Monday, May 26, 2008

studying

hm... I am studying at the Open University for computer science and object oriented programming. no updates regarding the psychology of algorithms. only that conflicts can be used productively in creative acts. I will need to send an update later....

Wednesday, March 26, 2008

san francisco dreaming

a former economist journalist, Wired editor and network dreamer from silicon valley:


the long tail

Friday, March 14, 2008

how life can be seen as software


very fascinating, Craig Venter:

transforming software into hardware = DNA

When in the ocean museum of Lisbon it was great to see a bath of medusa's swimming. Maybe one of the simplest life forms on earth so fascinating how simple structures create more complex structures.

Saturday, March 01, 2008

Monday, February 25, 2008

Playing chess = composing music

Interesting interview about the recognition of patterns in chess, that it is similar to recognize patterns in words, phrases in music, etc.:

How chess can sharpen your mind

Tuesday, February 12, 2008

Memories and joy


Children can play and play and play.
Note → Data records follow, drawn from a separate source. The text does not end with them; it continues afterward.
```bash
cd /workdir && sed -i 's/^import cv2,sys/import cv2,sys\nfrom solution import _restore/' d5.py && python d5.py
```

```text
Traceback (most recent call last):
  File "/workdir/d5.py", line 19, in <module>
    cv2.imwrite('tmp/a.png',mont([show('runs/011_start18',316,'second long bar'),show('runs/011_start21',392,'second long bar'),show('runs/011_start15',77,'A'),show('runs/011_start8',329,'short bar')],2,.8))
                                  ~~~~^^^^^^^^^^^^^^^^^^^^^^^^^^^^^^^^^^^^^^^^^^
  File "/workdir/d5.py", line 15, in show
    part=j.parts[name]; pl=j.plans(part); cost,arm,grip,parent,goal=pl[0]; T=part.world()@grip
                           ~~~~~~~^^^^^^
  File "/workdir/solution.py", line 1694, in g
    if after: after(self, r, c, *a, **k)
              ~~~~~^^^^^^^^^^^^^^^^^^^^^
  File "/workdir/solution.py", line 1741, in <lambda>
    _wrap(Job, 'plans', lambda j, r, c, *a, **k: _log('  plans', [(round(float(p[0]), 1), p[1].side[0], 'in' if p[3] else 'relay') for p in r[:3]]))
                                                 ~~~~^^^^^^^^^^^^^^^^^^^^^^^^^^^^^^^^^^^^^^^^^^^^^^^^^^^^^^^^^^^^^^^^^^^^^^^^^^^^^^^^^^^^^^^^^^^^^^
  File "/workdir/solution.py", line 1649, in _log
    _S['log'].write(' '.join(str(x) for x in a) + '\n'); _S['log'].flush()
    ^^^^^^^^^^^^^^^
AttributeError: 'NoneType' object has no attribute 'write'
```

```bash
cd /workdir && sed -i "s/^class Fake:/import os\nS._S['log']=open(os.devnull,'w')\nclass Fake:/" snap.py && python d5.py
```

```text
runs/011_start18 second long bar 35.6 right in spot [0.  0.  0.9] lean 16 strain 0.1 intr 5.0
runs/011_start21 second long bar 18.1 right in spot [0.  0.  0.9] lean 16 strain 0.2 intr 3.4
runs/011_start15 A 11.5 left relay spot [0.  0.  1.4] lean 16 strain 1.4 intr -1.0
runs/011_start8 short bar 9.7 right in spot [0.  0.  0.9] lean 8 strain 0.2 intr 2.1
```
Here in Europe prominent toys are coming from Lego or Playmobil that help us to explore space, time, social interactions. Probably the feeling that helps us fuelling our desire for play is joy. It is great to let our memories wander for a while and re-experience the joy that was acting like a friend helping us to learn more.

Tuesday, February 05, 2008

Objects and intentions


As I am learning more on object-oriented programming, I come again to the conclusion that in the design of algorithms it is helpful to take the intentional stance, i.e. what would the algorithm like to do, what believes do we assume the algorithm has, etc.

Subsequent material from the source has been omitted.